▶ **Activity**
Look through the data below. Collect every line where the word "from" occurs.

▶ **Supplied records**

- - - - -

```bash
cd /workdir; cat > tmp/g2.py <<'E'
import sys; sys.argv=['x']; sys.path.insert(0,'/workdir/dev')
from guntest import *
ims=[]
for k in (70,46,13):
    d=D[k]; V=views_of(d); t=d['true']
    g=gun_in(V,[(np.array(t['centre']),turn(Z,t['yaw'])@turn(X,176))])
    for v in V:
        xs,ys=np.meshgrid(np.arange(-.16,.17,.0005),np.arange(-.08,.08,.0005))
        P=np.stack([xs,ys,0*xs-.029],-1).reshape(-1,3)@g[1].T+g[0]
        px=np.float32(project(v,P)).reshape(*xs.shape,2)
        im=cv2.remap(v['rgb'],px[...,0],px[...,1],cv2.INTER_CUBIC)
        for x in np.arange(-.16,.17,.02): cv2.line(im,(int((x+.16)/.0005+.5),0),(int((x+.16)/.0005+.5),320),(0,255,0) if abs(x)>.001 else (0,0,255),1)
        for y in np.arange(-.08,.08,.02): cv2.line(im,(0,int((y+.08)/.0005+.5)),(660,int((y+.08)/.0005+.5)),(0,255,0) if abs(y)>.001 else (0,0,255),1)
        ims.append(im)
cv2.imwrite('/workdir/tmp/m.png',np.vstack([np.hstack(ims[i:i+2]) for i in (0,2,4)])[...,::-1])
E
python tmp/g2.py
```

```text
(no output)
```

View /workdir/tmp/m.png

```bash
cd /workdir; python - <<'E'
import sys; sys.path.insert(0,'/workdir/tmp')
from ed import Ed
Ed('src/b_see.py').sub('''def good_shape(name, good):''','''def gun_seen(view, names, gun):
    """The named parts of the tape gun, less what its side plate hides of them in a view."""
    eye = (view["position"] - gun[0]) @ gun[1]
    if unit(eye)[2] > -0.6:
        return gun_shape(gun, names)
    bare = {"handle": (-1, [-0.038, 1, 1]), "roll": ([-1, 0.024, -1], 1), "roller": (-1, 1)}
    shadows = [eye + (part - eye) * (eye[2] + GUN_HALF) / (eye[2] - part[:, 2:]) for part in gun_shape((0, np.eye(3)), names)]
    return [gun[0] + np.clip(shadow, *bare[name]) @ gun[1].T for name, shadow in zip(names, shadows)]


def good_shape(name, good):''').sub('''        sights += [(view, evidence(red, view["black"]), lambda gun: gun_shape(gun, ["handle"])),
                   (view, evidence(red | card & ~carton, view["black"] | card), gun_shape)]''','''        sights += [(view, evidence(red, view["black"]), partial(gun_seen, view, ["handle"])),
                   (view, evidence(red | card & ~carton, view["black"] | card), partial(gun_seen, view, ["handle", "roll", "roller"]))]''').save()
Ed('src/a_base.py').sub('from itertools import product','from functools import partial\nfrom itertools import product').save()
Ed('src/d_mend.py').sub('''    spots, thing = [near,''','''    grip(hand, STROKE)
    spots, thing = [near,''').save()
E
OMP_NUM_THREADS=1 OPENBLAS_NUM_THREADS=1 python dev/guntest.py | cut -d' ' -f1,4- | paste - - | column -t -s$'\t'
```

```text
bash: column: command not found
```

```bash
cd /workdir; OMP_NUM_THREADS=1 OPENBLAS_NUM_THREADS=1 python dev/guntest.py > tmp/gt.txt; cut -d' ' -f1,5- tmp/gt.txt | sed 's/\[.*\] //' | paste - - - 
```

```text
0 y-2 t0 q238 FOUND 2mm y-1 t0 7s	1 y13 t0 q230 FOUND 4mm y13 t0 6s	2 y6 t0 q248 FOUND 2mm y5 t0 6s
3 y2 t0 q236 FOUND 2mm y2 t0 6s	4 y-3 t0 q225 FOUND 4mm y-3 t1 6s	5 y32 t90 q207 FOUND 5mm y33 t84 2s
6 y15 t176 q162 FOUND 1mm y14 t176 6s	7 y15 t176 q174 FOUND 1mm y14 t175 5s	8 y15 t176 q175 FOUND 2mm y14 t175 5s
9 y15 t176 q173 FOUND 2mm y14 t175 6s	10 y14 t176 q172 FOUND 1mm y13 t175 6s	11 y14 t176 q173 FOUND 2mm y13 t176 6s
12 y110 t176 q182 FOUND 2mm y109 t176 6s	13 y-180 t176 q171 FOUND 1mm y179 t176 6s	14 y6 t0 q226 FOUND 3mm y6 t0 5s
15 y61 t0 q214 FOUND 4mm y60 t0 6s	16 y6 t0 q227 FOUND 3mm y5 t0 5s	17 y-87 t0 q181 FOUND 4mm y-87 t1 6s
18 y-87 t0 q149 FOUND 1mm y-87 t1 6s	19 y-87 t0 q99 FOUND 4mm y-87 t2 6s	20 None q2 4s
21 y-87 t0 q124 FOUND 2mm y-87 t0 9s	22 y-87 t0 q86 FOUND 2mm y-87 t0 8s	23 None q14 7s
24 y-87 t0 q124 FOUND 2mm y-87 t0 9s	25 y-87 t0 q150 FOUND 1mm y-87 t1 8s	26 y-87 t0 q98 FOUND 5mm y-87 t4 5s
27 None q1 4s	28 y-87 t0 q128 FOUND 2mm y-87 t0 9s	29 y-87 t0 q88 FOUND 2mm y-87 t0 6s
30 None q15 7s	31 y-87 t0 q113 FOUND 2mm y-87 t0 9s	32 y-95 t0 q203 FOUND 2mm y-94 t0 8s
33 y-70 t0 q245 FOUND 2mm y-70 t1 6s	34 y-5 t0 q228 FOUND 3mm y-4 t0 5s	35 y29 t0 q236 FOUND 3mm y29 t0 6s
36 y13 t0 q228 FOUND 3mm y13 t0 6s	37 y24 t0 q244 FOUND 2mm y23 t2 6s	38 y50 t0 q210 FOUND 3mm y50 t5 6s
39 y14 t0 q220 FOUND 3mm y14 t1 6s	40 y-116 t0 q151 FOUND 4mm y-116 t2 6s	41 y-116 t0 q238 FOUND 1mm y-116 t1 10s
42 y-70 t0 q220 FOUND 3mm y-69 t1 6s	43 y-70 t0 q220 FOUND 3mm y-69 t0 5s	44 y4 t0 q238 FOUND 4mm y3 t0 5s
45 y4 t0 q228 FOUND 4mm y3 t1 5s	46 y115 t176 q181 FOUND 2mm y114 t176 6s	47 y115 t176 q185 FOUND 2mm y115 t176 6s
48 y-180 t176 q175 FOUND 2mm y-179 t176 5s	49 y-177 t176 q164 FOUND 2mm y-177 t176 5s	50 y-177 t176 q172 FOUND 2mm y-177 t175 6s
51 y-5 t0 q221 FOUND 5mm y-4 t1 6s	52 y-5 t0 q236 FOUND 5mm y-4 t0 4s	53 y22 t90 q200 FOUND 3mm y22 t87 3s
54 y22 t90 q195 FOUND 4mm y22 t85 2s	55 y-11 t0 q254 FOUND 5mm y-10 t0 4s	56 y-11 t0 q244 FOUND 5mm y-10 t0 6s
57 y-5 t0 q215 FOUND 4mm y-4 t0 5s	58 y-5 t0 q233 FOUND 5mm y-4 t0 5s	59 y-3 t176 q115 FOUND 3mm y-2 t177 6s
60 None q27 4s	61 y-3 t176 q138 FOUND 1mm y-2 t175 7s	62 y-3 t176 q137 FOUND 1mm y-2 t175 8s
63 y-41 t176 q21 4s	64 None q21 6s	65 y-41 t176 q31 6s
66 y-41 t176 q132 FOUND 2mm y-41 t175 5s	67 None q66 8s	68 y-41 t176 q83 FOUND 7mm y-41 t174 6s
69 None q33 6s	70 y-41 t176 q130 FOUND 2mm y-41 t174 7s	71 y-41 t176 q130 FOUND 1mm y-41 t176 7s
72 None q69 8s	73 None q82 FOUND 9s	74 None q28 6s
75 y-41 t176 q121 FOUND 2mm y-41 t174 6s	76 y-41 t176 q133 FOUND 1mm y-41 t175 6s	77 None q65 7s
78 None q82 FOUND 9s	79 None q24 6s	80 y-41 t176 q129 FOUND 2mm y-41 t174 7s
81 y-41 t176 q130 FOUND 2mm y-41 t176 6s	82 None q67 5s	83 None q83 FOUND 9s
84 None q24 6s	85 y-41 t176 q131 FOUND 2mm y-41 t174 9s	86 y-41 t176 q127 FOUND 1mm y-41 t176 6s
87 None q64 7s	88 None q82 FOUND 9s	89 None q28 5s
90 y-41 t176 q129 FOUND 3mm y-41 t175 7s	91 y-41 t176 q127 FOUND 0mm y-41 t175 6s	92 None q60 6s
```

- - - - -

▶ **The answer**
from guntest import *
from ed import Ed
Ed('src/a_base.py').sub('from itertools import product','from functools import partial\nfrom itertools import product').save()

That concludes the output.